Cal Fed Killed Merger with Glenfed, Eyeing A Better Offer

Two major California thrifts, Glendale Federal Bank and Cal Fed Bancorp, considered merging earlier this year before Cal Fed scotched the deal because it believes it could soon get a better offer from elsewhere.

Sources with direct knowledge of the situation said Glenfed initiated the talks because it believed the surviving institution - which would have had $29 billion of assets - would be more profitable, and more attractive to an out-of-state acquirer, than either company would be on its own.

Many analysts and institutional investors agree that out-of-state banks interested in entering California would prefer to buy a company bigger than either Glenfed or Cal Fed in order to have enough market share to compete with BankAmerica Corp. and Wells Fargo & Co.

But Cal Fed was uncomfortable with some features of Glenfed's balance sheet, including its higher concentration of risky multifamily apartment and commercial loans, and its greater interest rate exposure.

Cal Fed and Glenfed spokespeople said their companies could not comment on the reports. But Cal Fed officials have said publicly that they have reviewed 31 acquisitions in the past year - both small branch acquisitions and larger mergers.

According to sources, Glenfed used the investment banking firm CS First Boston to bring the merger overture to Cal Fed.

As a sign of his serious intentions, Glenfed chairman Stephen J. Trafton offered to step down and let Cal Fed chief executive Edward G. Harshfield run the combined institution, according to sources.

Glenfed proposed that ownership of the combined company be split equally between the two thrifts' shareholders, sources said. The split, they said, would have been such that Glenfed shareholders would get new shares roughly equal to the value of their current holdings, while Cal Fed shareholders would have gotten a small premium.

The surviving company would have had either the Glenfed name, or a new name, sources said.

Cost savings were estimated by the sources at about $75 million within a year, mostly from consolidations of duplicate back-office and data processing operations, and headquarters and administrative offices.

Both rank among the nation's 10 biggest thrifts. Glenfed, based in Glendale, has assets of $14.6 billion, while Los Angeles-based Cal Fed has assets of $14.3 billion.
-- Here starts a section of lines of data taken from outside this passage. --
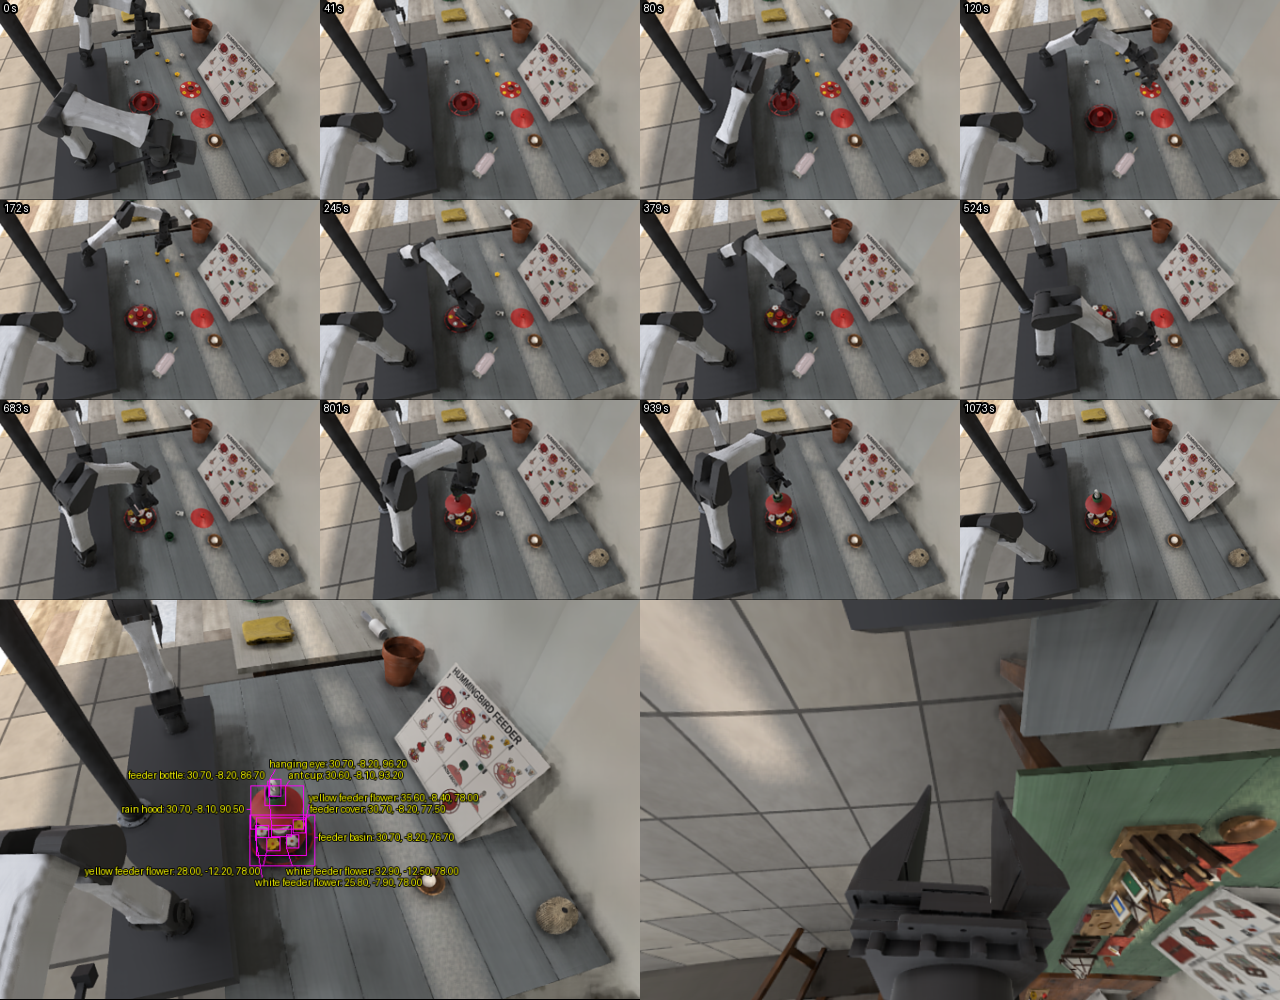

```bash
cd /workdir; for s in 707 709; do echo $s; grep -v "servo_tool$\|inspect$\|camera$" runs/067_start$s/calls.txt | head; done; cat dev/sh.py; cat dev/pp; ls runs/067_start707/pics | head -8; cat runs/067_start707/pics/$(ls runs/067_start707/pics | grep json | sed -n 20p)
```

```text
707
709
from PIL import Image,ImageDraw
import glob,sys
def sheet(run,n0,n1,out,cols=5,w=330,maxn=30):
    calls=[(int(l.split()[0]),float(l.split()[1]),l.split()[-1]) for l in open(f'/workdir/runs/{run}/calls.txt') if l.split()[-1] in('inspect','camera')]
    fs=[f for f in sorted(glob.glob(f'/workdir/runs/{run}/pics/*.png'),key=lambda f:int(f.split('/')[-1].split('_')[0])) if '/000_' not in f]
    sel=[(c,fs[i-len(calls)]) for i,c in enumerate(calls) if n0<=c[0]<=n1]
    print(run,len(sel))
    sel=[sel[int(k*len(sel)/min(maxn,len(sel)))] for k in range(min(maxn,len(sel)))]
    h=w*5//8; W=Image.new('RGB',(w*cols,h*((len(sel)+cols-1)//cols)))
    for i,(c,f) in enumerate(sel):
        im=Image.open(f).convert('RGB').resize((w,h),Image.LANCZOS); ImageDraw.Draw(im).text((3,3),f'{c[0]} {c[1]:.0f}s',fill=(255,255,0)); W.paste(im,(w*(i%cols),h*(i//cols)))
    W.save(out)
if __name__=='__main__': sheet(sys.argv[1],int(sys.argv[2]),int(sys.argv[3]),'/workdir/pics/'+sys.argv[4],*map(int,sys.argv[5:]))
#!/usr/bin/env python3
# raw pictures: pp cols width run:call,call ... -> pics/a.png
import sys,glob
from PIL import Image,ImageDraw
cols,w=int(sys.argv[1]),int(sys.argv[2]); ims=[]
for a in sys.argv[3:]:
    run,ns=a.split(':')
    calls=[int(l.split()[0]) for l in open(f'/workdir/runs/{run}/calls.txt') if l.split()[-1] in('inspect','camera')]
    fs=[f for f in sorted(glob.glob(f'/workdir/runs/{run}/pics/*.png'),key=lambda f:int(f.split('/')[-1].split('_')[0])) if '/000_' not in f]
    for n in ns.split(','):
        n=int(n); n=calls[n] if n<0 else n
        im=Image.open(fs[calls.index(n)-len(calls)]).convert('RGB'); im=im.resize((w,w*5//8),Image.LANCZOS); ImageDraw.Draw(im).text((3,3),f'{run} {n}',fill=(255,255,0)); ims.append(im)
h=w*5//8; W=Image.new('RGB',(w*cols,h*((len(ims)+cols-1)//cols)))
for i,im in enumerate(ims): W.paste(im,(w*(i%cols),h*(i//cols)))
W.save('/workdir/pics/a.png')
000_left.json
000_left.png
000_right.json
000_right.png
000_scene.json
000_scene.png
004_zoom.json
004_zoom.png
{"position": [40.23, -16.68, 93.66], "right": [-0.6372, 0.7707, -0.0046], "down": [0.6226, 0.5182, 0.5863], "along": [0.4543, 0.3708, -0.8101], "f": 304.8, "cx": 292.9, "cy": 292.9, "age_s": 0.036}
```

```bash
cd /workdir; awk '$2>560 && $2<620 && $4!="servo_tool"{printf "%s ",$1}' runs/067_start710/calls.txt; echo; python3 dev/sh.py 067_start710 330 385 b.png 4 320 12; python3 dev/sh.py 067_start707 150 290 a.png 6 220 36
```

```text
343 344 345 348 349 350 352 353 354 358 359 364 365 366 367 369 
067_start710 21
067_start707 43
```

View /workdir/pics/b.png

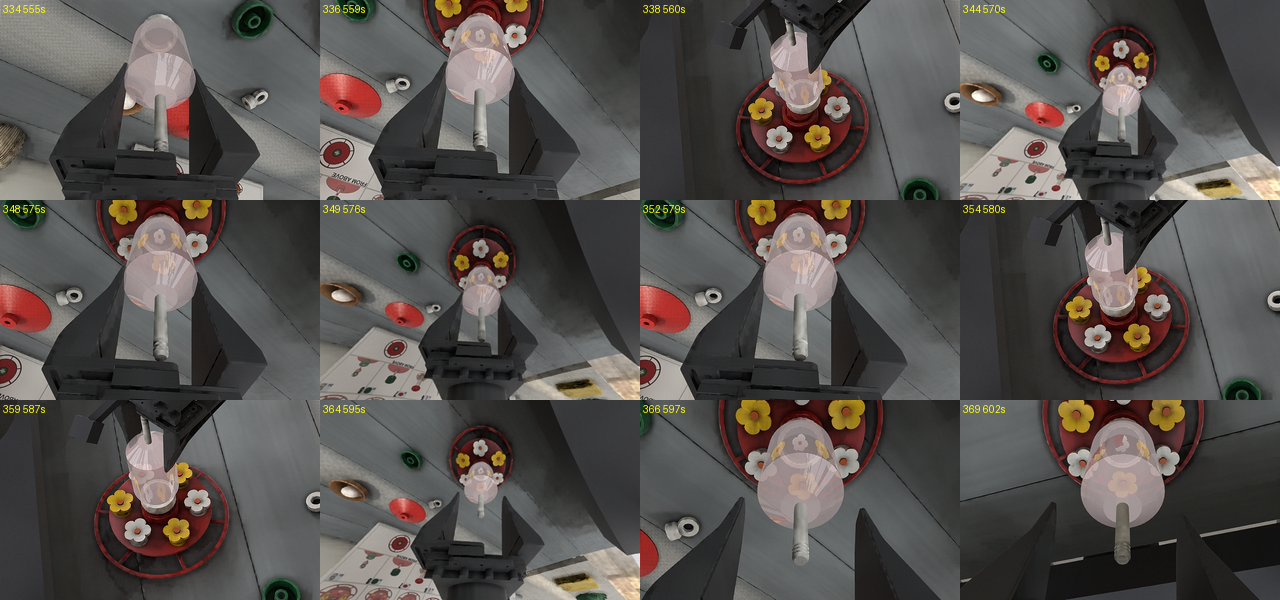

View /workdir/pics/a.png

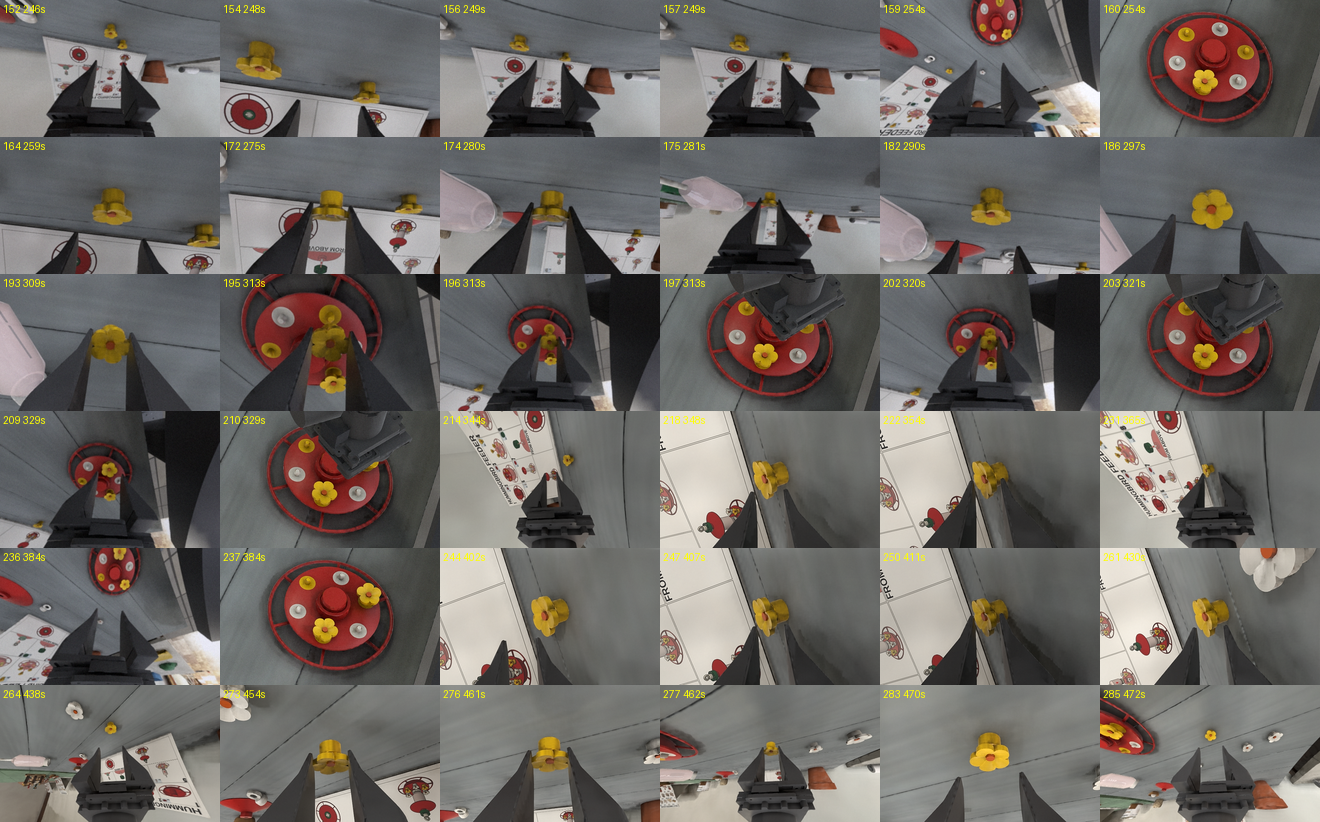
Together, they would have formed the country's fourth-largest thrift.

"There was enough juice that it would have worked out nicely as an MOE (merger of equals)," said one source with direct knowledge of the talks. Analysts and investors have rated a merger between Cal Fed and Glenfed as one of the most likely in the industry. Indeed, the two came close to consummating a deal in 1989 before disagreements between managements killed the merger at the last minute.

But in the most recent talks Cal Fed officials decided other mergers could be done in the next 18 months that would better for their shareholders, source said. Possible merger partners include other California thrifts or out-of-state banks, observers noted.

Investors and analysts had mixed reactions to reports that Cal Fed had nixed a Glenfed offer. "Assuming you really did get rid of one back office, and did substantial reductions of branches and overlaps, I think it (a merger) would be fabulous," said Charlotte Chamberlain, an analyst with Wedbush Morgan Securities.

But Joseph Jolson, a thrift analyst with Montgomery Securities, said a merger could be bad for shareholders of both thrifts if it integration process delayed the acquisition of either company by an out-of-state bank for a higher price.